Elgar is surely right to insist that such a unique format cannot be built on the foundation of another. Pointing to the handsome turnout for both tests against India, he also rejects the idea that the short form is cricket’s financial salvation because fans want it. Indeed, as the 50% stockholder in the SA20, CSA garnered a profit from the 20-over bonanza of just R32-million last year, compared with projected proceeds of R1-billion from an Indian tour to which the test series was central.

“Luckily, tests remain part of our cricketing culture,” he remarked.

It is paradoxical, in that context, that CSA shows so little commitment to the five-day format and its feeder, domestic first-class cricket. This season the regions will each play just seven first-class matches, compared to the erstwhile ten; after February there will be an eight-month hiatus before the next test series at home, 

Further signs of official neglect and disinterest are the state of test wickets – Newlands lacks a full-time groundsman, while the Wanderers, once fast and bouncy, now spins like a  top — and the scheduling of just two tests per series, starving players and fans of the exposure the format critically needs. 

Former South African spinner Paul Harris has attacked the unsustainable approach of basing South Africa’s continued five-day competitiveness on “good fast bowling and rubbish pitches”. Writer Niren Tolsi sees a parallel between colonial extractive industry and the Indian board’s mining of South African pace to feed the $2-billion octopus of the IPL.

It has been proposed that cricket should follow football by scheduling specific windows for international matches, to avert fixture clashes with clubs.

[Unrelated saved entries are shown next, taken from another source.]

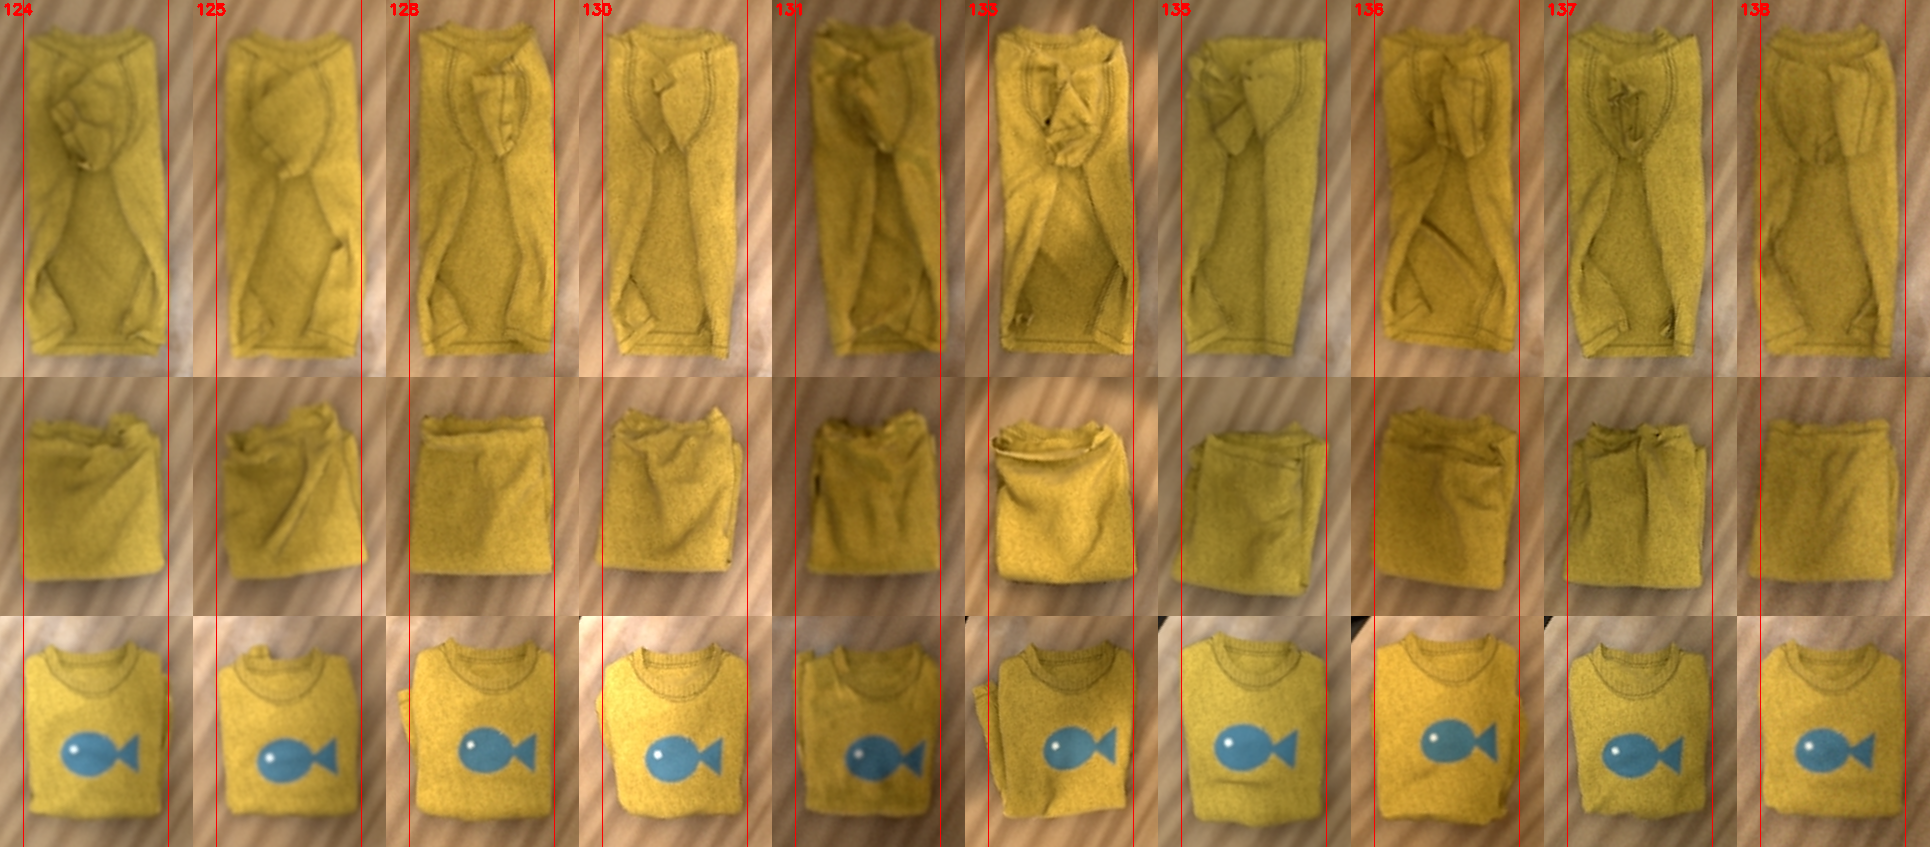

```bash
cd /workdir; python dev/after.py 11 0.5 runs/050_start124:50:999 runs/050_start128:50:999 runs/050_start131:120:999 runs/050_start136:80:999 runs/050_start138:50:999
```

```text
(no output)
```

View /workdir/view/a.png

Elgar argues that the increasingly clogged international schedule could be decongested to accommodate more tests by dumping 50-over matches, which “the players don’t like anyway”. 

Financially, he argues that the answer lies in rebuilding the sponsorship base lost in 1919-20 during cricket’s intractable governance imbroglio, when Standard Bank and Momentum walked away after CSA’s chief executive was sacked, its president stepped down, journalists were de-accredited and players sued the administration.

To circumvent the damage to the brand, Elgar is known to have suggested during his captaincy that senior players should be used to woo potential sponsors from the business world. “Offer them a round of golf with Rabada or Markram and they would salivate,” he said.

The suggestion has never been acted on.